Tardé unos cuantos años en darme cuenta, pero con unos veinticuatro, después de varios meses con mi actual terapeuta, logré detectar la raíz del conflicto y trabajar en ella. Hoy día creo que confío en mí, y soy consciente de mi capacidad de resiliencia. Diría que es una de mis herramientas más potentes, y como esa considero que tengo otras que puedo usar para sanarme. Pero he tardado mucho en verlas, y sé que como yo existen muchísimos supervivientes que tampoco ven las suyas, ni siquiera cuando desde fuera sí lo hacemos. Y eso puede ser devastador, porque cuando te levantas todos los días sintiendo que no vales nada y que encima eres incapaz de solucionar tu propio problema… literalmente es posible que te hundas. Hay quien se autolesiona, quien cae en las drogas, quien se prostituye, quien hace daño a los demás y luego se castiga, quien vuelve al lado de su agresor o de personas que miraron hacia otro lado durante los abusos porque no se siente capaz de cortar ese vínculo… e incluso quien atenta contra su vida. Porque es muy doloroso sentir que tu existencia escapa de tu control y que lo que has hecho una y otra vez para sentirte bien, no te funciona.

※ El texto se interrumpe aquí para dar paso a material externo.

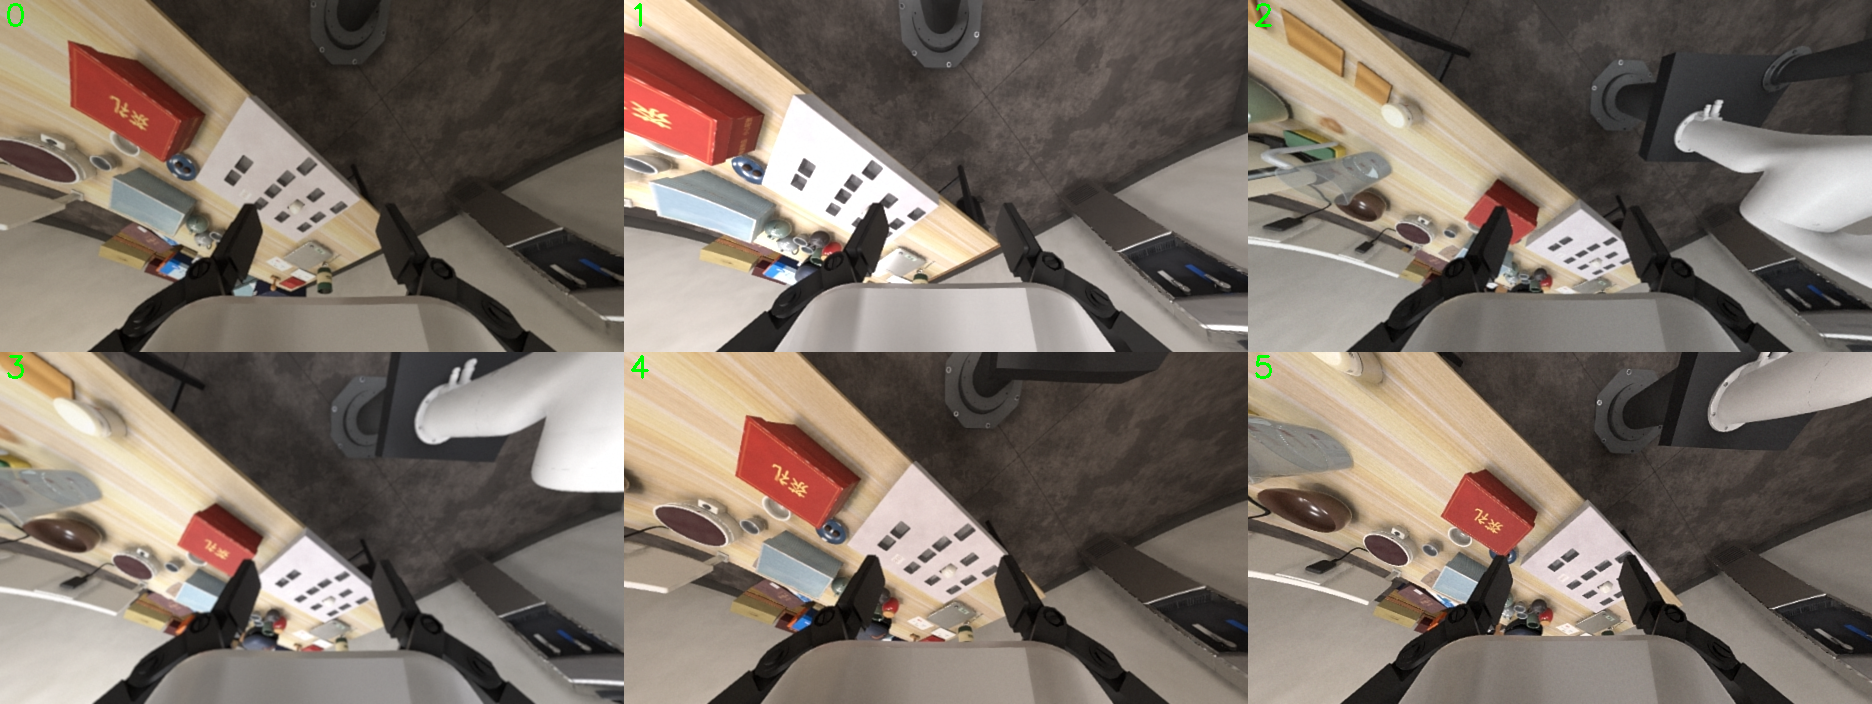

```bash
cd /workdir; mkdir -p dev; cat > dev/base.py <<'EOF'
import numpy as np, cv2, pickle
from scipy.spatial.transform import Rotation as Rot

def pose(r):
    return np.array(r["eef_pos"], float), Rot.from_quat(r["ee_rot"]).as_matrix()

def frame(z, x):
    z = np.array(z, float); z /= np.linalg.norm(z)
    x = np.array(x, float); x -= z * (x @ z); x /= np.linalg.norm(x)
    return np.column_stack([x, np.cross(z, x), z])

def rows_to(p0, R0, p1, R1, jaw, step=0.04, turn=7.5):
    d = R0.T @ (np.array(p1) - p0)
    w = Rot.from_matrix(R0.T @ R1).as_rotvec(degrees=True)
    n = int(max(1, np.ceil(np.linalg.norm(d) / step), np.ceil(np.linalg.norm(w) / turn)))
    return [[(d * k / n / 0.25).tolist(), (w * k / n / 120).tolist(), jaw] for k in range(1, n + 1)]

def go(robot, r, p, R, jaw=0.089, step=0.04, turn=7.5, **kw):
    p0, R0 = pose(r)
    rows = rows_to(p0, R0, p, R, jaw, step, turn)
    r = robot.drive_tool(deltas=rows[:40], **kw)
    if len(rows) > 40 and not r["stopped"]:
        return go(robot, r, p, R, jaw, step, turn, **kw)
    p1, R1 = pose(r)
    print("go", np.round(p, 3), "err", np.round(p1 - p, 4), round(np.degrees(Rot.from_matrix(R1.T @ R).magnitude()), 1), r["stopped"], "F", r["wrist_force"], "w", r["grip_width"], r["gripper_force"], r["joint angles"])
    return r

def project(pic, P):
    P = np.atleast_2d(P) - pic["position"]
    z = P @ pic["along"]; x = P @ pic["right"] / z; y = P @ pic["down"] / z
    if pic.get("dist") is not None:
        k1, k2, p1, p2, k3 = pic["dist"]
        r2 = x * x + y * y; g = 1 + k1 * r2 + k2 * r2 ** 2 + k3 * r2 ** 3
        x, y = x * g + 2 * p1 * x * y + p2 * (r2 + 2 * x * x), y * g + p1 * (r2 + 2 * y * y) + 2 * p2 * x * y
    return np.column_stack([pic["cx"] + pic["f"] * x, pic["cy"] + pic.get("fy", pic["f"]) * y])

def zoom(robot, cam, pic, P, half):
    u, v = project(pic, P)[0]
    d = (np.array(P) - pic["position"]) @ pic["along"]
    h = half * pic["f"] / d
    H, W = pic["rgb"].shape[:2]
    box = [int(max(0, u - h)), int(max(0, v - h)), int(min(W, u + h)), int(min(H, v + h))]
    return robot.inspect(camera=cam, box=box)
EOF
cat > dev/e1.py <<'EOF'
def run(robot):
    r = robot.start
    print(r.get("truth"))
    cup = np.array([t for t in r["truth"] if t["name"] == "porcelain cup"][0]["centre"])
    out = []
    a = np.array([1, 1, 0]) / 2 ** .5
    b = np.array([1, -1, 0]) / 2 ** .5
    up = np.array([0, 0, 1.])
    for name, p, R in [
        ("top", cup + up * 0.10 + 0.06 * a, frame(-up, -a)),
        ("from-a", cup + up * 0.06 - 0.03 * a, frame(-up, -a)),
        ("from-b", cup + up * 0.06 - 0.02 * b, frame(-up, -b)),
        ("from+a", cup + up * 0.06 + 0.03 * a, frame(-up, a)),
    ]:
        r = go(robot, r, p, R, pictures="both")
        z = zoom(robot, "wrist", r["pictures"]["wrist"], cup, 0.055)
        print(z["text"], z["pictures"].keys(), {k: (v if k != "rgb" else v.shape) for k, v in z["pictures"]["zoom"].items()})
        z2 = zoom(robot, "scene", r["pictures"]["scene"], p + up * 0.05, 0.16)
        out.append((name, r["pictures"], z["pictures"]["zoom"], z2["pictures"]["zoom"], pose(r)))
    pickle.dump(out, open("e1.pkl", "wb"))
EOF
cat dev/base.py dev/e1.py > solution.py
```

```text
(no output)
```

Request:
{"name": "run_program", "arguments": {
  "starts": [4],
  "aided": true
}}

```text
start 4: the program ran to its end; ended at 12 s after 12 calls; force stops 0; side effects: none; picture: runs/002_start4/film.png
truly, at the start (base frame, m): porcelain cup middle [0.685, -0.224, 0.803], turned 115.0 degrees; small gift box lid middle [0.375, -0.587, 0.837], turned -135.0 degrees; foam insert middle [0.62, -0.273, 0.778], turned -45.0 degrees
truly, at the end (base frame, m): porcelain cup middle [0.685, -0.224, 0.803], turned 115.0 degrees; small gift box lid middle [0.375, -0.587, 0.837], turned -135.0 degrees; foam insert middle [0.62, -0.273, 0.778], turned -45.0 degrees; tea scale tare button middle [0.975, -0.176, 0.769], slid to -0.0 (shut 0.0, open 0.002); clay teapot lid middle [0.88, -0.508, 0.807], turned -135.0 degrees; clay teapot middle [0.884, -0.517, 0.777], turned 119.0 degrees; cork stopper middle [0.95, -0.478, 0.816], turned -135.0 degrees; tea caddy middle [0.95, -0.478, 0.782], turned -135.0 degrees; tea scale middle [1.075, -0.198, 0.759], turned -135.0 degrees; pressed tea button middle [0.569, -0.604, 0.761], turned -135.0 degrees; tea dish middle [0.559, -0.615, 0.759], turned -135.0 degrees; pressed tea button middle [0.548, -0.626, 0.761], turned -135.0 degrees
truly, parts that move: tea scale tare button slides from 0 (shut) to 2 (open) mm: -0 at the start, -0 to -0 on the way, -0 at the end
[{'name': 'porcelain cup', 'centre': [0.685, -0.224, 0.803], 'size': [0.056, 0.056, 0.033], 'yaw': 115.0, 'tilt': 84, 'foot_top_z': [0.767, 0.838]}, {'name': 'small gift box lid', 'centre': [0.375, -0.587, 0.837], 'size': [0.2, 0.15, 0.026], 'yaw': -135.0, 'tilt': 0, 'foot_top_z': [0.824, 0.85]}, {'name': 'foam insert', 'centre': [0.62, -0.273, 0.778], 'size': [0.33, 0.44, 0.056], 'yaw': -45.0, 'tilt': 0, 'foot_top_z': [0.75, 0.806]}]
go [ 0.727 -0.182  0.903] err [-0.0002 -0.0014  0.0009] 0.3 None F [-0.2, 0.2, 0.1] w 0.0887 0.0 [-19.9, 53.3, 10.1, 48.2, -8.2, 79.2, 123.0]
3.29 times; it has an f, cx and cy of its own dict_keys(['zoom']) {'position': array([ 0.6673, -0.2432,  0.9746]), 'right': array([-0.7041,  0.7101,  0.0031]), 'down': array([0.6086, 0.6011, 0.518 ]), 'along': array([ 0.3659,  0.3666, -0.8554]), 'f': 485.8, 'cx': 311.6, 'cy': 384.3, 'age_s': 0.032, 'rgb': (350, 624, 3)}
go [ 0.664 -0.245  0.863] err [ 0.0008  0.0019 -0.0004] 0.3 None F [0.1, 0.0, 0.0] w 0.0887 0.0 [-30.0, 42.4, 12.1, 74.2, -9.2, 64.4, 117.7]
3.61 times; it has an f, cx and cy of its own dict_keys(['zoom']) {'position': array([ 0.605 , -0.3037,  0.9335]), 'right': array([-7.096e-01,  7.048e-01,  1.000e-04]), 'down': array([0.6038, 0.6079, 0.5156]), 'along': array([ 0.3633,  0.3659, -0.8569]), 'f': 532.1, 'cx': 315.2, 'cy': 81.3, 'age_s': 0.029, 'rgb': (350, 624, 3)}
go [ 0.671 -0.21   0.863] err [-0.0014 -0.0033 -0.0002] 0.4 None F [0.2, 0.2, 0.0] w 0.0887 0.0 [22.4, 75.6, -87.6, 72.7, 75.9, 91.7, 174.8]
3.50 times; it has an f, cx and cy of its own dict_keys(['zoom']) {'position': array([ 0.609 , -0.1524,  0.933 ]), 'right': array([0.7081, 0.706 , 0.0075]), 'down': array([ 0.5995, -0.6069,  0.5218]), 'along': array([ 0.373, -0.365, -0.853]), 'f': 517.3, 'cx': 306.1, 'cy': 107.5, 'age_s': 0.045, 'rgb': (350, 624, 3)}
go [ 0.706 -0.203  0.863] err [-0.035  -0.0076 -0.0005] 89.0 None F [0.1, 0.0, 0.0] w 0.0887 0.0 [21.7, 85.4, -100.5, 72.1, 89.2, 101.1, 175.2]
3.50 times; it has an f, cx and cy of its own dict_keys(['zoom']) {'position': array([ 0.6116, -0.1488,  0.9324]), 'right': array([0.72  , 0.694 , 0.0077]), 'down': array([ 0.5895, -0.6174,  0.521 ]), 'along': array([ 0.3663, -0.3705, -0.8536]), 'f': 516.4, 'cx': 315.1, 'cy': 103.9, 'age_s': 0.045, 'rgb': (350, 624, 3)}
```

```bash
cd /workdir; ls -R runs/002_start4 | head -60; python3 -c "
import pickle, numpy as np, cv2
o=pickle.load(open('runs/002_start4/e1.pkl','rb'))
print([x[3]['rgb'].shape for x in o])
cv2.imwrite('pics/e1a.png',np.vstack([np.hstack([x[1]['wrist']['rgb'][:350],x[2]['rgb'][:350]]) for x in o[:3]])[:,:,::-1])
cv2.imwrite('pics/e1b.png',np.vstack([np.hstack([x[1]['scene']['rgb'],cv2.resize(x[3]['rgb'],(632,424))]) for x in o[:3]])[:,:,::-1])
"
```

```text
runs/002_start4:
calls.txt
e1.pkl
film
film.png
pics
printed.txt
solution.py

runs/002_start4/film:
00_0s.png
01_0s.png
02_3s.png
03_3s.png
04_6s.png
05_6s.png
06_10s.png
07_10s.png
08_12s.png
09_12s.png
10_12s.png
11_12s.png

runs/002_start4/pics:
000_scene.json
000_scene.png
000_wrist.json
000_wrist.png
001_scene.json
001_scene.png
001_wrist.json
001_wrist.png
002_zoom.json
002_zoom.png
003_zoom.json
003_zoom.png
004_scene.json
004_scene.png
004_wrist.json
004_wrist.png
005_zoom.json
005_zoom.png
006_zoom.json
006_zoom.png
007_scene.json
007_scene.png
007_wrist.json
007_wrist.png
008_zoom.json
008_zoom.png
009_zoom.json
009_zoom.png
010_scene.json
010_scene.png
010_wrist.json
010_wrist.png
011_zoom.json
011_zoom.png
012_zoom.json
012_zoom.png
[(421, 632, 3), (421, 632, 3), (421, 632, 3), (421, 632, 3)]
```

Los mecanismos de defensa, esos que nos salvaron durante nuestra niñez y a los que entonces nos aferramos con fuerza para salir adelante, son en realidad un parche. Pero ese parche, esa gasa que alivió la herida cuando más lo necesitábamos, se convierte con el tiempo en la única forma que conocemos de interactuar. Durante la infancia aprendimos a vivir de ese modo, y una vez interiorizado, de adultos es muy complicado deshacerse de tal aprendizaje, aunque no es imposible. Se trata, ni más ni menos, de aprender a relacionarnos de otra forma con nosotros mismos y con nuestro entorno. Una tarea nada sencilla, y que en no pocas ocasiones puede durar meses e incluso años.

2 comentarios:

  1. Muy cierto todo lo que dices. En mi caso yo también intenté ser siempre perfecta, siempre haciendo lo que se esperaba de mí... Incluso llegando al punto de no saber ni siquiera qué era lo que a mí me gustaba o qué quería yo de verdad... Me he sentido muy identificada en esta entrada

    ResponderEliminar
    Respuestas
    1. Yo también llegué a sentirme como tú: cada vez que me planteaba que quería hacer con mi vida o que tenía que tomar una decisión podía llegar a tardar varias semanas en apostar por un camino o por otro, y aún así lo hacía llena de dudas. Por no decir que la mayoría de veces a la hora de decidir me basaba más en hacer lo que consideraba mi deber o en complacer a terceros que no en lo que yo realmente deseaba. Sin embargo, ni siquiera me daba cuenta. Si me hubieras preguntado entonces te habría dicho que estaba cumpliendo mi propia voluntad. Creo que es la consecuencia de vivir intentando ser otra persona (una muñeca que guste a todos): al final no sabes dónde empiezas tú y dónde acaba tu personaje. Yo había veces que incluso dudaba de si algunas creencias, maneras de pensar, características o gustos -musicales, cinematográficos, etc.- eran realmente míos.